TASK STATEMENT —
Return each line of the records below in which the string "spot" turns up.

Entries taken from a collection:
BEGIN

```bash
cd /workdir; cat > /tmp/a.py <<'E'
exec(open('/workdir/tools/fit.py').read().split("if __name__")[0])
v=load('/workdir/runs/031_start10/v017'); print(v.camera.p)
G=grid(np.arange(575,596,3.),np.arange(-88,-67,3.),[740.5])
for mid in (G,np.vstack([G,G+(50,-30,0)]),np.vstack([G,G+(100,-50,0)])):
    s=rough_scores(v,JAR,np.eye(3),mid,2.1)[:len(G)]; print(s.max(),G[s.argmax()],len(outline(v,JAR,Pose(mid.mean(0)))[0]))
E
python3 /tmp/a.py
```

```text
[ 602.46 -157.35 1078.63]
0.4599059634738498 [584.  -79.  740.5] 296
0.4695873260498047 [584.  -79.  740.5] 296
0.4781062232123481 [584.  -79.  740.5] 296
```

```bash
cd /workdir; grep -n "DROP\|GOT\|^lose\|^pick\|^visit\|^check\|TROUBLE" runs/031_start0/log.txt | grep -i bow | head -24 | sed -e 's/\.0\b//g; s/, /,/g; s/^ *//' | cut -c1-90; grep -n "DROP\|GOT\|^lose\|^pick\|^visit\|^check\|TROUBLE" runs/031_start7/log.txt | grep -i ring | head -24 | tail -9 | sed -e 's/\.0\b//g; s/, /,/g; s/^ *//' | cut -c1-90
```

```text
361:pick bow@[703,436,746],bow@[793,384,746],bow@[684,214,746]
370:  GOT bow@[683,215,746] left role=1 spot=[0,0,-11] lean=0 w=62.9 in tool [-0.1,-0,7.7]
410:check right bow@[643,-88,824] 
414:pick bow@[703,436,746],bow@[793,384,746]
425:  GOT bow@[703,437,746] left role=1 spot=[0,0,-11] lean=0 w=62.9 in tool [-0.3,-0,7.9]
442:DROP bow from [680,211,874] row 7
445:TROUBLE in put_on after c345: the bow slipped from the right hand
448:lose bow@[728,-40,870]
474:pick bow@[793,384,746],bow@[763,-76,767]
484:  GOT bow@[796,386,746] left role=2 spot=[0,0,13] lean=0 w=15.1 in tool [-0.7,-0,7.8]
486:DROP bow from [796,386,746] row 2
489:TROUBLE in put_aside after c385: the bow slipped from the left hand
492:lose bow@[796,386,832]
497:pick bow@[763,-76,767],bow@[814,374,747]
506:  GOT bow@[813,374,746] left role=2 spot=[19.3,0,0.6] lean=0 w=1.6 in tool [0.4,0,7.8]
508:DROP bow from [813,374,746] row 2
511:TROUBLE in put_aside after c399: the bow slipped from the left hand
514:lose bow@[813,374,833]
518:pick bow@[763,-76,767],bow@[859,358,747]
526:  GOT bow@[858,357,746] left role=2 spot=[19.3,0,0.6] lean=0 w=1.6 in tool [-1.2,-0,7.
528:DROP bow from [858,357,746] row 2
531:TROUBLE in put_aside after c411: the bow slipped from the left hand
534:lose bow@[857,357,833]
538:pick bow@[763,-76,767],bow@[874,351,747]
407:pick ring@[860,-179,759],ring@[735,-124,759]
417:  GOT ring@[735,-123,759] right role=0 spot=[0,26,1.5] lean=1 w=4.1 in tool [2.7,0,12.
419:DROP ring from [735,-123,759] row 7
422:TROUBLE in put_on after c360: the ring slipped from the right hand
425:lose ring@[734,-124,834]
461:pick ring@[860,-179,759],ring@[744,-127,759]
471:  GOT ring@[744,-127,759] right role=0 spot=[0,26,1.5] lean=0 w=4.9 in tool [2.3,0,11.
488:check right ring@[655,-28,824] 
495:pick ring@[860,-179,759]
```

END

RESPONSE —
370:  GOT bow@[683,215,746] left role=1 spot=[0,0,-11] lean=0 w=62.9 in tool [-0.1,-0,7.7]
425:  GOT bow@[703,437,746] left role=1 spot=[0,0,-11] lean=0 w=62.9 in tool [-0.3,-0,7.9]
484:  GOT bow@[796,386,746] left role=2 spot=[0,0,13] lean=0 w=15.1 in tool [-0.7,-0,7.8]
506:  GOT bow@[813,374,746] left role=2 spot=[19.3,0,0.6] lean=0 w=1.6 in tool [0.4,0,7.8]
526:  GOT bow@[858,357,746] left role=2 spot=[19.3,0,0.6] lean=0 w=1.6 in tool [-1.2,-0,7.
417:  GOT ring@[735,-123,759] right role=0 spot=[0,26,1.5] lean=1 w=4.1 in tool [2.7,0,12.
471:  GOT ring@[744,-127,759] right role=0 spot=[0,26,1.5] lean=0 w=4.9 in tool [2.3,0,11.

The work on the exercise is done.